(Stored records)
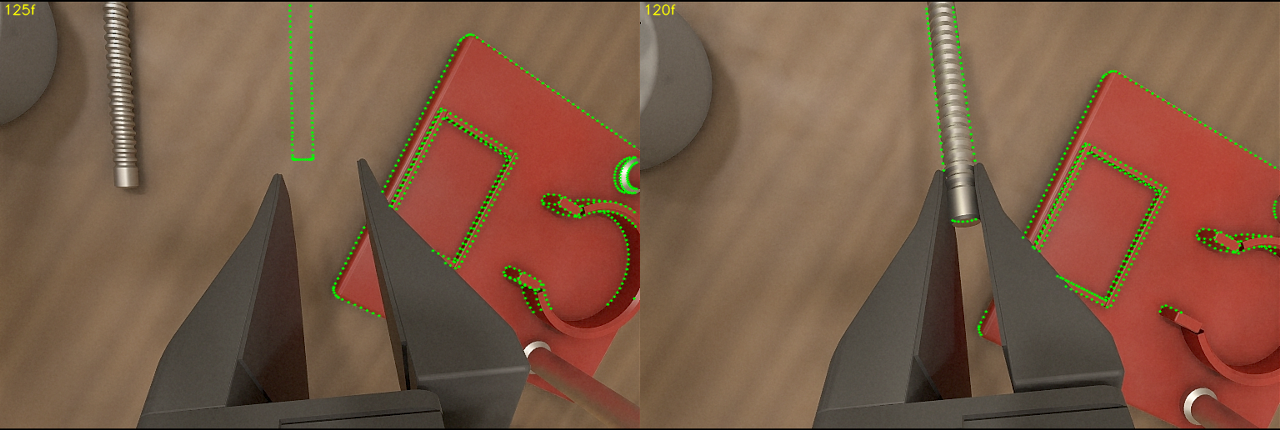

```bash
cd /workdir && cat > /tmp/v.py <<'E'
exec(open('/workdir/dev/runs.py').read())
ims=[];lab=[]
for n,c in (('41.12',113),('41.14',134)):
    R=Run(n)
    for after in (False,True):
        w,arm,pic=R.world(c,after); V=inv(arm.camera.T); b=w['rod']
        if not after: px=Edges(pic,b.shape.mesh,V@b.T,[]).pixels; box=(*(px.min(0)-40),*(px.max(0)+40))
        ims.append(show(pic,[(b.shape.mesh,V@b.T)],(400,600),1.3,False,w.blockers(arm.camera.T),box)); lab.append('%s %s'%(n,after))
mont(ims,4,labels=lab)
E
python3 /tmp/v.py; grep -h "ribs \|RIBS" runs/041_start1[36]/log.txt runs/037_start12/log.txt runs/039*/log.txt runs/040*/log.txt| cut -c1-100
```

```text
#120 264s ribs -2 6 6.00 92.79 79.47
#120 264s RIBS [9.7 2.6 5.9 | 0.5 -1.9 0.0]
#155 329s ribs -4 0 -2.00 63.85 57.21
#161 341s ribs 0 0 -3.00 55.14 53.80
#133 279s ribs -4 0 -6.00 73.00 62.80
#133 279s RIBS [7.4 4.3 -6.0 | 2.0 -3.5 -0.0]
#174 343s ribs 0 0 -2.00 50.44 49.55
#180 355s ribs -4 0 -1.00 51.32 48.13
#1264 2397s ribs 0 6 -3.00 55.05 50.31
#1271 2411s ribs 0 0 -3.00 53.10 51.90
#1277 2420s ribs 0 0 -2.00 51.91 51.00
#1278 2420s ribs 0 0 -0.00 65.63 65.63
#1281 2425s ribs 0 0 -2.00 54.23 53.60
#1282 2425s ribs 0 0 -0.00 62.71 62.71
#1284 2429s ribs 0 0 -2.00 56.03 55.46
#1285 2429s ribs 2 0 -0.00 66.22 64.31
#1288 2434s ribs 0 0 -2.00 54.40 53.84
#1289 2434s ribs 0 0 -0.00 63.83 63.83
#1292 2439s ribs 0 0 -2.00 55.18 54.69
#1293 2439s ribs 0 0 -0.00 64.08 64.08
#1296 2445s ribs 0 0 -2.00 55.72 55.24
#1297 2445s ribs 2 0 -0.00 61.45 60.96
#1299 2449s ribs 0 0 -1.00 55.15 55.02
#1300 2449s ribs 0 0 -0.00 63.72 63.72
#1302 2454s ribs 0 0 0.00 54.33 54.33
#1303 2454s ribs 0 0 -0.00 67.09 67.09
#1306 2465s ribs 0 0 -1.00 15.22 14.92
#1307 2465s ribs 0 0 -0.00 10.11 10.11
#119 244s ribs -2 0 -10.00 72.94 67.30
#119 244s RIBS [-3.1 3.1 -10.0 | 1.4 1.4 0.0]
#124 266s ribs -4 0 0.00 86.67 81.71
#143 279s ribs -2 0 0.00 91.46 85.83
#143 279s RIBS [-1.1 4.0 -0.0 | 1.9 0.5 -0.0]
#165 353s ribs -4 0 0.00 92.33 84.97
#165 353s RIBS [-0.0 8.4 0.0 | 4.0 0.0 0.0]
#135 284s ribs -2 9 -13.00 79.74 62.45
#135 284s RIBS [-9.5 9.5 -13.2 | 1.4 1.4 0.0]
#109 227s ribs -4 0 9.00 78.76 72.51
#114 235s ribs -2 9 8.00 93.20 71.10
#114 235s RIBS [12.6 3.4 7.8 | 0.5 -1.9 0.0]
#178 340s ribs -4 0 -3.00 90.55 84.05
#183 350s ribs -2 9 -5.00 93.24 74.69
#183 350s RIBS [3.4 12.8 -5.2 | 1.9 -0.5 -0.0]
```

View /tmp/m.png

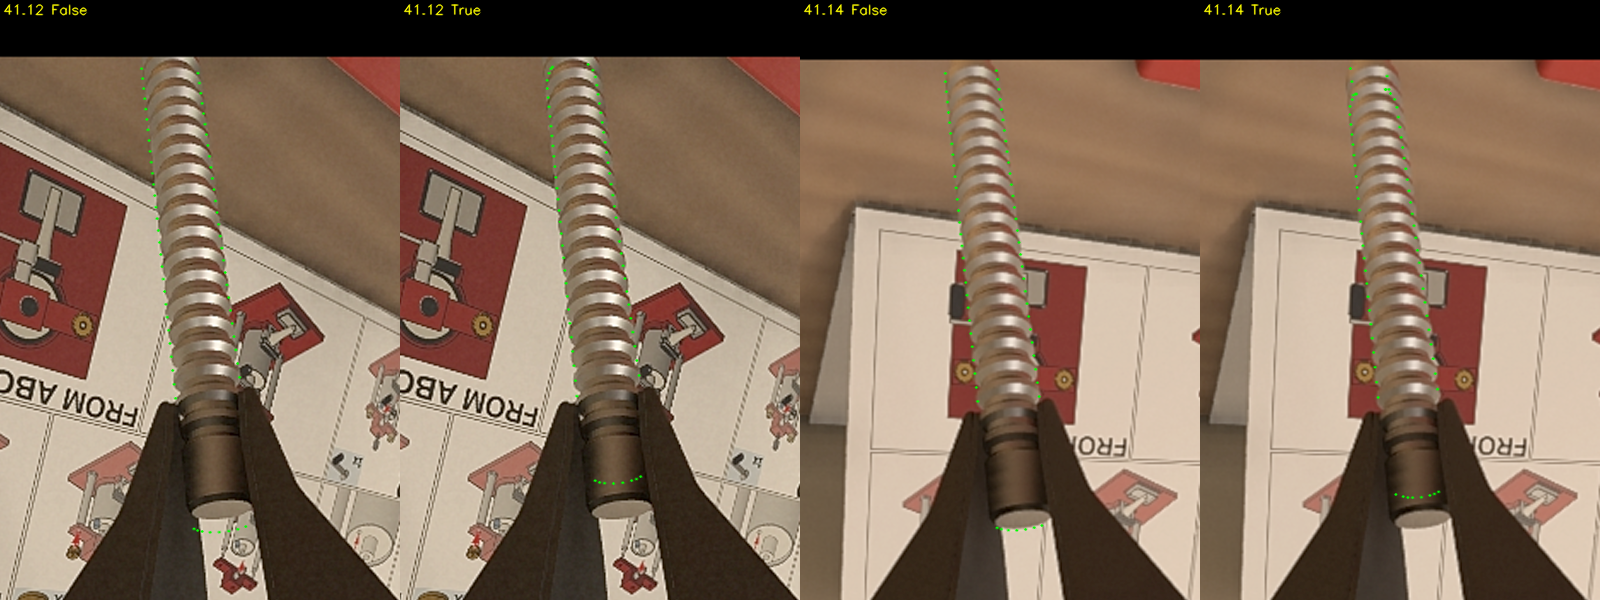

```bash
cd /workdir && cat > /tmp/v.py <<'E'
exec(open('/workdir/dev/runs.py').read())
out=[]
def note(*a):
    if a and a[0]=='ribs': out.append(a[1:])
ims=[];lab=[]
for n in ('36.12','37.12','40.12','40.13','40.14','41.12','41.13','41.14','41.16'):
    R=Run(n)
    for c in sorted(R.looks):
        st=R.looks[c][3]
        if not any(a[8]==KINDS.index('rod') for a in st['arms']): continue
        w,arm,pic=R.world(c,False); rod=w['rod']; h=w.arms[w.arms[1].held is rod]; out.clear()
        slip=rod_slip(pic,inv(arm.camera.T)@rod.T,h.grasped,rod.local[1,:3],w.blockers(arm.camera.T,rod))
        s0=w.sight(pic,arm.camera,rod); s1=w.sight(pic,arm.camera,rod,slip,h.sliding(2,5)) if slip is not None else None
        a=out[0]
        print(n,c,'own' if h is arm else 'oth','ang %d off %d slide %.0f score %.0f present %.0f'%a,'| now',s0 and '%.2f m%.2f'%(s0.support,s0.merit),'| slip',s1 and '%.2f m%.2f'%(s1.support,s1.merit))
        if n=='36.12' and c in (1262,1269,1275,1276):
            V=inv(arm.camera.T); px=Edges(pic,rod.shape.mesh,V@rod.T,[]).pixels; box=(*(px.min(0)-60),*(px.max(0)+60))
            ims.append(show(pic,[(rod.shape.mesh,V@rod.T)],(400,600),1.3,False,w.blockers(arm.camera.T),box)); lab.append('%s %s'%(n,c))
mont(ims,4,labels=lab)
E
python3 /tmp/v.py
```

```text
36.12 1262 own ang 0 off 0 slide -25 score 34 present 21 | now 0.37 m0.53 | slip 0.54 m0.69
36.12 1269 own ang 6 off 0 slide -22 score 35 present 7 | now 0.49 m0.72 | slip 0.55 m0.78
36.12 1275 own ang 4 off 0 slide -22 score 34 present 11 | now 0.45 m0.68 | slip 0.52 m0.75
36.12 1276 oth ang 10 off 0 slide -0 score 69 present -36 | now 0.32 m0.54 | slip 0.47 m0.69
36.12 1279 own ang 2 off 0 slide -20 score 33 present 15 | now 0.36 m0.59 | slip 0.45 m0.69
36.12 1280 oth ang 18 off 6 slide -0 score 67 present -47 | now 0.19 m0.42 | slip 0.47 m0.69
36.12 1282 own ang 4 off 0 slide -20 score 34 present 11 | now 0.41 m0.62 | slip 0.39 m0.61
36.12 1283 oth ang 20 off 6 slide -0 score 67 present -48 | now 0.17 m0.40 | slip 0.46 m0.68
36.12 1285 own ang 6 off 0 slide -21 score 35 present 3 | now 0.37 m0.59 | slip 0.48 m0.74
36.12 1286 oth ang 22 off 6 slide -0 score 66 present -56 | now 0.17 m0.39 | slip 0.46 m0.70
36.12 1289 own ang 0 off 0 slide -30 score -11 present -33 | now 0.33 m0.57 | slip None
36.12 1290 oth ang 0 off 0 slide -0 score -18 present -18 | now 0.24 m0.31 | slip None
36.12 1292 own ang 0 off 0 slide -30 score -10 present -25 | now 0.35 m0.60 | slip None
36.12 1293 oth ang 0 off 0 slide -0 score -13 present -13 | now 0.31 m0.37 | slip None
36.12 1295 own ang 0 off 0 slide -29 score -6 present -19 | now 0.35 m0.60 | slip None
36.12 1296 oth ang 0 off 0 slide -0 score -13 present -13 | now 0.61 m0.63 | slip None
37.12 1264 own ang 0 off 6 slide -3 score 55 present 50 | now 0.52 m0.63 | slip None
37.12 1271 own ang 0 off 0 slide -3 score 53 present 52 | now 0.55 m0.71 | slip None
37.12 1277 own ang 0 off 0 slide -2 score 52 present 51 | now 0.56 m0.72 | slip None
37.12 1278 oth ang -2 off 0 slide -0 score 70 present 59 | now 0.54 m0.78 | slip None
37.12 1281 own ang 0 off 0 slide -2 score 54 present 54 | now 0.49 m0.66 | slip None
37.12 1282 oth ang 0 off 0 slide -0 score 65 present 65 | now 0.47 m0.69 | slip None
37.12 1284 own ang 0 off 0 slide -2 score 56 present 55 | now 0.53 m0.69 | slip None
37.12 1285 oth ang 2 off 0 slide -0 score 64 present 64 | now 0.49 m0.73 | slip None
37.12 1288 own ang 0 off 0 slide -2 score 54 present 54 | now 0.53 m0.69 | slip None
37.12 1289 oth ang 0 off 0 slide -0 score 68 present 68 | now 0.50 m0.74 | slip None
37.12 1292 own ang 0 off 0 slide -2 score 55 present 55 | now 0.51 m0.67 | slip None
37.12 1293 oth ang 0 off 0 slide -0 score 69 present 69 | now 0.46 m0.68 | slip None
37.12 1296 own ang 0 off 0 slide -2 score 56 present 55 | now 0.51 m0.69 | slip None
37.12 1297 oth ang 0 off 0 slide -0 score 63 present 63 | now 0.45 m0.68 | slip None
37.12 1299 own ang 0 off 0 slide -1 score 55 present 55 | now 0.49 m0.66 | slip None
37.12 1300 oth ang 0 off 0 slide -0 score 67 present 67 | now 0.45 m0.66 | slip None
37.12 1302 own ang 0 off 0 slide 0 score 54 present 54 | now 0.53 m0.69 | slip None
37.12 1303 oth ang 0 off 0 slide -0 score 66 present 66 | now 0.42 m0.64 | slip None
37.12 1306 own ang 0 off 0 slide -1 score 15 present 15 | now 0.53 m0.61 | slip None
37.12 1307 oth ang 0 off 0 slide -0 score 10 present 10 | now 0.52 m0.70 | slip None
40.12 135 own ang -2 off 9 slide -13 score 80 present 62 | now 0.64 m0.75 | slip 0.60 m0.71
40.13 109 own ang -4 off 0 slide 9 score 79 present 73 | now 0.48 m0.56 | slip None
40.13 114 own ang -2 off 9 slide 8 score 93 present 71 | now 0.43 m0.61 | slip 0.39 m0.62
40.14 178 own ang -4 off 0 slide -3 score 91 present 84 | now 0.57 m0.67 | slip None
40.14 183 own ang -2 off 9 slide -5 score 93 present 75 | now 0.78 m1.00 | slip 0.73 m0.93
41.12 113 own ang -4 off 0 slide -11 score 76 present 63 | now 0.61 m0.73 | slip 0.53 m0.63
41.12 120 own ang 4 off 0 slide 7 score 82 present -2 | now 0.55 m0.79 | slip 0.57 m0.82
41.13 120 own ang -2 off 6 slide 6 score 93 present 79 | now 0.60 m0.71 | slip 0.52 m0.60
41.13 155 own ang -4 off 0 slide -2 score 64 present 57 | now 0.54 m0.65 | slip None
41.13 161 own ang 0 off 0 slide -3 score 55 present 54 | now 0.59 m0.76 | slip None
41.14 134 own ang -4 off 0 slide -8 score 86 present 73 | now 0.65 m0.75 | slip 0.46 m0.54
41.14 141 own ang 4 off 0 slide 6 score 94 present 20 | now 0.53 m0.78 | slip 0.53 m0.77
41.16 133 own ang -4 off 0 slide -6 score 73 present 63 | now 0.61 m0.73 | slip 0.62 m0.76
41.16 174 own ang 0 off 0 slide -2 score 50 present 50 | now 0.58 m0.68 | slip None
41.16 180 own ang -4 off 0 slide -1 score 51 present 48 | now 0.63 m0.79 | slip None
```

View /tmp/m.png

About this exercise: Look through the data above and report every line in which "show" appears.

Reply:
        ims.append(show(pic,[(b.shape.mesh,V@b.T)],(400,600),1.3,False,w.blockers(arm.camera.T),box)); lab.append('%s %s'%(n,after))
            ims.append(show(pic,[(rod.shape.mesh,V@rod.T)],(400,600),1.3,False,w.blockers(arm.camera.T),box)); lab.append('%s %s'%(n,c))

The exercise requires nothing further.